Asset recycling doesn’t simply have to encourage productivity through infrastructure either, it could be used by councils to drive local innovation and enterprise through business rate flexibility. Proceeds would cover the short term revenue gap but ultimately driving higher rates revenues in the medium to long term. Nor does it have to exist within local authority boundaries. The economic benefits of Western Access to Heathrow was cited by a number of councils including Swindon in their support of the scheme. With a multitude of councils set to benefit, asset recycling at a local authority level could have provided a significant contribution towards its £500m cost.
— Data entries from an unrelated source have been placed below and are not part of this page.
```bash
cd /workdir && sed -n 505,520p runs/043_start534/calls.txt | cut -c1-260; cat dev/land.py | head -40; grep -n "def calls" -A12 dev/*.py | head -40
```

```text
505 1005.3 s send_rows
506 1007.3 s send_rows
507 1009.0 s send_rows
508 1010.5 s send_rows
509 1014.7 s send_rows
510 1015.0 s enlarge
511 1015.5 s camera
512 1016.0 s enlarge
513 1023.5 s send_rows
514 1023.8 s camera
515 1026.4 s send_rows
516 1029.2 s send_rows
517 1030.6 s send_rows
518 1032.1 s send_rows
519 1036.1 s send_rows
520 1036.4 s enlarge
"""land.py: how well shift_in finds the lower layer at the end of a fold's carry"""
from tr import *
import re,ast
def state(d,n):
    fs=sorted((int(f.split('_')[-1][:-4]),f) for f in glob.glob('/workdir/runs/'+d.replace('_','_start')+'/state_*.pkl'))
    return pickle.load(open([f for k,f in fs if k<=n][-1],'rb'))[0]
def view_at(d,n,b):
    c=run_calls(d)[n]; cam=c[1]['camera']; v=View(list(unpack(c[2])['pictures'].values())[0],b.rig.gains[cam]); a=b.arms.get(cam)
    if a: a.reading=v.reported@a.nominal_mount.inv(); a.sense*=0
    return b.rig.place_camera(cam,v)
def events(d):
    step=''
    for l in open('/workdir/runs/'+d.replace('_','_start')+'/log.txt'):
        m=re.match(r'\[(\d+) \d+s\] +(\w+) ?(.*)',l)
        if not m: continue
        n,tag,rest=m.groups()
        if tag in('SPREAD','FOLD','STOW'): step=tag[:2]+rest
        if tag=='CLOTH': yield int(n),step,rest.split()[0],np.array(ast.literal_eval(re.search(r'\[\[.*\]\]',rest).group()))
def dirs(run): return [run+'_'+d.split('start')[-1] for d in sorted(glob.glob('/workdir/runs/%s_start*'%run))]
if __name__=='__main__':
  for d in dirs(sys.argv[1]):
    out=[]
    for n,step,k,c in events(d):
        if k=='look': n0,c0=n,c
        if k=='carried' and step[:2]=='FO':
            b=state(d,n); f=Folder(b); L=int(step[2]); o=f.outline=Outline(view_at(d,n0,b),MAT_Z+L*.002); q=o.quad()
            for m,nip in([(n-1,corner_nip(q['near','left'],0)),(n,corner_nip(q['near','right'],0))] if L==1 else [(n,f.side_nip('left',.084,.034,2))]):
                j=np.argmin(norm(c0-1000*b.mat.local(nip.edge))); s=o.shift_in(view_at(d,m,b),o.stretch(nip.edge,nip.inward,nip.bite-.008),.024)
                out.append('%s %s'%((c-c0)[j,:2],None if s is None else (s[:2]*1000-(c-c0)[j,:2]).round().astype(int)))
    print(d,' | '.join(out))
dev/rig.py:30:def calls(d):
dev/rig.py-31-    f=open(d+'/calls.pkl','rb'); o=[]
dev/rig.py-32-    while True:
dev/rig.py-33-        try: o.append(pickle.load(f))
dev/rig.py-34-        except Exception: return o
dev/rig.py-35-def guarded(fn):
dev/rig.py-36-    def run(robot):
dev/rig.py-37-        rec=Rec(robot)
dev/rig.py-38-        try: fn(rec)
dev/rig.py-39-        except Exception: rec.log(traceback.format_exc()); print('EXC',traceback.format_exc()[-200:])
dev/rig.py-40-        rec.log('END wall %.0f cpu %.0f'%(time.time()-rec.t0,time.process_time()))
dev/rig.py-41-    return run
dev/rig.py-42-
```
An initial asset recycling fund could be financed by the sale of the first tranche of RBS shares, releasing capital many times its value. Then the Chancellor can have his surplus, and the necessary investment we need to improve productivity. Not only that, we get investment in every corner of the country, in assets and ideas that can drive prosperity not just from the centre, but locally too. That truly would be a new settlement for the future of British prosperity.

Harriet Maltby is the Government & Economic Policy Researcher at the Legatum Institute.